In un’altra trasmissione della Fox, davanti al presidente, è stato letto un messaggio di Regina Foley, una pensionata della North Carolina che ha votato tre volte per Trump ma che ora ha perso la pazienza. «Voglio che i Repubblicani mantengano il controllo del Congresso nel 2026 ma deve essere fatto qualcosa velocemente! Non vedo migliorare l’economia adesso, i numeri di Wall Street non riflettono i soldi di Main Street, per favore faccia qualcosa presidente Trump».

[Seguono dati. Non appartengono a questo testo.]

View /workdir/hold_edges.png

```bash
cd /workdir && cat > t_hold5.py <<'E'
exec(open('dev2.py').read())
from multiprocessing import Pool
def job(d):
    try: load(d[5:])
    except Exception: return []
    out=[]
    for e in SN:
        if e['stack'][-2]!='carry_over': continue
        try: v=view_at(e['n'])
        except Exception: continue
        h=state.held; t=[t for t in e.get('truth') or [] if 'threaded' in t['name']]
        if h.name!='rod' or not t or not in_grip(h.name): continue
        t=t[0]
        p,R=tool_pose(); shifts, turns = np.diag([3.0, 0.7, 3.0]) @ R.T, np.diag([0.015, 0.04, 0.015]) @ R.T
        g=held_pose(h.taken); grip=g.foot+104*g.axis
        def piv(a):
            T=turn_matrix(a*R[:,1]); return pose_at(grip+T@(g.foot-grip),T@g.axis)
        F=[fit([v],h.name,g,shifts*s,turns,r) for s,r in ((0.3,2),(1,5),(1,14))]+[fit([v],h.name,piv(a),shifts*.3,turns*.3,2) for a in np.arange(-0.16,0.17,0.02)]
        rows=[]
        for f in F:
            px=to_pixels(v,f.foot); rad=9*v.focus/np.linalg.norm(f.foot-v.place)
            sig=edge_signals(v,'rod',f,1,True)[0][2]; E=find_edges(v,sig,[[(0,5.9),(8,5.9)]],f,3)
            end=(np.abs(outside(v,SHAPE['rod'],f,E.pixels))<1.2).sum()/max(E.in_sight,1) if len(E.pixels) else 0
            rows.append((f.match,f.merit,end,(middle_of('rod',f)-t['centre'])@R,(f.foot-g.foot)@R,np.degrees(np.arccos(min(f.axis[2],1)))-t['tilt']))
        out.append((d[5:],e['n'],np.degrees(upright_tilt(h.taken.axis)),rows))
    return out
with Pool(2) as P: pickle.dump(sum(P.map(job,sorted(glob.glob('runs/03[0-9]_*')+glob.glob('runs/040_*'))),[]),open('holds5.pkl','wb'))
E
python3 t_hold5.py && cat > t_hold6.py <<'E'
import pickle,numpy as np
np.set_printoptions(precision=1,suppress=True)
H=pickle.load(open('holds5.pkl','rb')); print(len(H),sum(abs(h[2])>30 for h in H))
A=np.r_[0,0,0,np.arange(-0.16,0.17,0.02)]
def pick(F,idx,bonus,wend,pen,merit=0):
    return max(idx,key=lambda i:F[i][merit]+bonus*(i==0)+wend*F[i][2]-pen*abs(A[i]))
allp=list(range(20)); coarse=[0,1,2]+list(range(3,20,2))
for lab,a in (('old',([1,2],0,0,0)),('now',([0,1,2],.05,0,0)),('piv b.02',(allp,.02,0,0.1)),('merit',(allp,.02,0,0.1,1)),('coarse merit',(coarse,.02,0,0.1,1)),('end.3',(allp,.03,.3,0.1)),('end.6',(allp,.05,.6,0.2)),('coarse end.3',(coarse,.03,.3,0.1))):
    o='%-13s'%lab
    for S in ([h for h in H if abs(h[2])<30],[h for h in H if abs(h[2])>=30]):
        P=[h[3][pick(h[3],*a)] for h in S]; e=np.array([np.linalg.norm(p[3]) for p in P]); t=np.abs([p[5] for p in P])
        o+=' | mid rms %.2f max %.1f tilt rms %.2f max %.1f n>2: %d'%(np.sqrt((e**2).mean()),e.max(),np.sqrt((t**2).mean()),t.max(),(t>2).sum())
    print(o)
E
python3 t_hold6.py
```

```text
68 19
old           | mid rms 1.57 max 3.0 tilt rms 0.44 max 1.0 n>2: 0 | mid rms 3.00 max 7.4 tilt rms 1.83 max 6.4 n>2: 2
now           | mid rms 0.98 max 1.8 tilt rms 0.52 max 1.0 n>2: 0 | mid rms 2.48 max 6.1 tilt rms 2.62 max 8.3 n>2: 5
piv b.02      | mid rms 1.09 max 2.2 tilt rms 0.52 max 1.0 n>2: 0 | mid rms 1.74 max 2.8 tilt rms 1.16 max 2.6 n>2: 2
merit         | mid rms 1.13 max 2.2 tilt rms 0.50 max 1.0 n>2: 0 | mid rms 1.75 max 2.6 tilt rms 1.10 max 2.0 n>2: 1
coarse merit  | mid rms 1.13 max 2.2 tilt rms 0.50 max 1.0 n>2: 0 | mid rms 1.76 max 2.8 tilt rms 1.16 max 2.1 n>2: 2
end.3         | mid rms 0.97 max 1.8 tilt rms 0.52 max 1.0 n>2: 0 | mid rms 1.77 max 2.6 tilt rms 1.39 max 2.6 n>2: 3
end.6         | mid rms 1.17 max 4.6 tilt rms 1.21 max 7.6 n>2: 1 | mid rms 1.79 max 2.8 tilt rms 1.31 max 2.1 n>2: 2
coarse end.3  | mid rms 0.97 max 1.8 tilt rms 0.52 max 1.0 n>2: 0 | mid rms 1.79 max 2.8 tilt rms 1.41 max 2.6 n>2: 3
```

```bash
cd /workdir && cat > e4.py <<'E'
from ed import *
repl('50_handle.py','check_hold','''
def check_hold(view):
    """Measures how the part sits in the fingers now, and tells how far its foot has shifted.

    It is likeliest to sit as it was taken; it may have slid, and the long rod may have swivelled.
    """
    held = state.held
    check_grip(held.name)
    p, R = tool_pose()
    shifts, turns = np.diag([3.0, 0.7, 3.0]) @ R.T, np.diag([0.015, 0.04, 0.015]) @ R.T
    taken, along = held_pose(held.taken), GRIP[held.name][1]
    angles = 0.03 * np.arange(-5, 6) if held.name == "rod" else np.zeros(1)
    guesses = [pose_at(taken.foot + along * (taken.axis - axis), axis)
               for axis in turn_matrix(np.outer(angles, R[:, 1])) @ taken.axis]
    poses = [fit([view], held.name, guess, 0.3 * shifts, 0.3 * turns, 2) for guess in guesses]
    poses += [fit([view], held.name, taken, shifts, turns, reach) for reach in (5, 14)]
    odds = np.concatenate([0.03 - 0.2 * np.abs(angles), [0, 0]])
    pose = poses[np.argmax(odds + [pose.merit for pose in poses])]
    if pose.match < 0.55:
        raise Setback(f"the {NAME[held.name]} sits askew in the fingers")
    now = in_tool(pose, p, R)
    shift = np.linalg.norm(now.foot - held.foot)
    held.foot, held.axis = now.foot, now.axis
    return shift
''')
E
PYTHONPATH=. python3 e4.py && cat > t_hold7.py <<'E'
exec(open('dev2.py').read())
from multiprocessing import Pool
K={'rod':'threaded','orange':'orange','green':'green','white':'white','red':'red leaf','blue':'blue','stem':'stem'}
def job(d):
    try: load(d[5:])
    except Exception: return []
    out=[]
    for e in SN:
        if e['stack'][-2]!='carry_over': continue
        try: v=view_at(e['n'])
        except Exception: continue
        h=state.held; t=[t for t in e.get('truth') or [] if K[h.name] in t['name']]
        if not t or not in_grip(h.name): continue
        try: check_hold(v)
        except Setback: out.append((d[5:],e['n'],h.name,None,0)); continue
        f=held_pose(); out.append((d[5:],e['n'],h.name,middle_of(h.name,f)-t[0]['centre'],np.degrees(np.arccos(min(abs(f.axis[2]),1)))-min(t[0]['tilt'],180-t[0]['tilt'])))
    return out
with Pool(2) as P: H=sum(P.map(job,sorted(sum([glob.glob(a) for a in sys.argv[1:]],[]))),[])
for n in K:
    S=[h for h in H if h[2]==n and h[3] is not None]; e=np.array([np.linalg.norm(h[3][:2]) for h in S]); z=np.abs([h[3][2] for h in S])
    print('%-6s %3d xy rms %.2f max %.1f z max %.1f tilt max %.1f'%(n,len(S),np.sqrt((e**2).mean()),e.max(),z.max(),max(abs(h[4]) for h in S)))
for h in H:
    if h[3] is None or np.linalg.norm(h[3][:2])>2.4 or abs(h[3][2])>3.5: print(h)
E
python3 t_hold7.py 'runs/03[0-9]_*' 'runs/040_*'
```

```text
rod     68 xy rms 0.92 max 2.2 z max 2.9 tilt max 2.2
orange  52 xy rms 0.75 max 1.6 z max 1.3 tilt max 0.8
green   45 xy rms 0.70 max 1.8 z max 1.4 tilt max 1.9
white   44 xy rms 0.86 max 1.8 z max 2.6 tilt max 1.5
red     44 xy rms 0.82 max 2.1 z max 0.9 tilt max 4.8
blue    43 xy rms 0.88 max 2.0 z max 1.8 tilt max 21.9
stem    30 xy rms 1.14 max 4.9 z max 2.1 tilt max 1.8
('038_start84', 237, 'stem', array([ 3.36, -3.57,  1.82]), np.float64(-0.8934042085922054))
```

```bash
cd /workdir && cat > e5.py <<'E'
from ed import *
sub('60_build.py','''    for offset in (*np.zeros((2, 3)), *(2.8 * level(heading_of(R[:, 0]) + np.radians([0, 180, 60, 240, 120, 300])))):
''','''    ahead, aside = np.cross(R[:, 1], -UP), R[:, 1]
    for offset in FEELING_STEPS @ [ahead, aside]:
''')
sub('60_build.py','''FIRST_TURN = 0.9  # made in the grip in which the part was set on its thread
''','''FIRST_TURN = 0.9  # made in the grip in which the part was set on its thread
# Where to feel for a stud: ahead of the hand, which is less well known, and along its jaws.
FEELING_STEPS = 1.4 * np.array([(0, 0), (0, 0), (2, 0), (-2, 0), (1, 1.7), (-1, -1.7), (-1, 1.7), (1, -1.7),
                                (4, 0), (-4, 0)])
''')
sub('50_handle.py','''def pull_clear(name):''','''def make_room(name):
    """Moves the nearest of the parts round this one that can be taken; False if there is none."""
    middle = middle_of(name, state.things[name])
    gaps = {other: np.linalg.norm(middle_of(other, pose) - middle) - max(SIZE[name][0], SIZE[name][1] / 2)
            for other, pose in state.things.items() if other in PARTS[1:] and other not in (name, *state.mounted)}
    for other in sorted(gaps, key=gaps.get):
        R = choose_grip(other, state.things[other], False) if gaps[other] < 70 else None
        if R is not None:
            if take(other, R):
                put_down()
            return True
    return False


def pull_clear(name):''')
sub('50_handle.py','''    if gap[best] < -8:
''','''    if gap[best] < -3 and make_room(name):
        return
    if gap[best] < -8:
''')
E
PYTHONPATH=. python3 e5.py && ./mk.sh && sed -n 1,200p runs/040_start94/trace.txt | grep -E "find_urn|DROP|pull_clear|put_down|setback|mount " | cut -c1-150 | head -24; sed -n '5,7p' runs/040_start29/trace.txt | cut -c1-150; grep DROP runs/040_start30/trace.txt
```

Non è invece chiaro come lo scandalo delle mail in cui il defunto finanziere pedofilo Jeffrey Epstein chiama in causa Trump e sostiene che il presidente abbia passato molte ore con ragazze minorenni, possa influenzare la base di destra del partito repubblicano. C’è chi sostiene come il Financial Times, che possa ampliare la frattura che si è creata tra il presidente e i suoi sostenitori con diversi Repubblicani vicini a Trump, tra cui Marjorie Taylor Greene, Lauren Boebert e Nancy Mace, che hanno appoggiato la richiesta di votare la petizione di una democratica di pubblicare interamente tutti i file di Epstein (la pubblicazione integrale dei files di Epstein è una richiesta Maga che Trump non sembra ora condividere). C’è chi osserva invece, che il mondo MAGA è rimasto silente di fronte alle imbarazzanti rivelazioni: nelle ore successive alla pubblicazione delle email, scrive Axios, le menzioni di Epstein sono state rare sugli account dei social media e sui podcast di MAGA.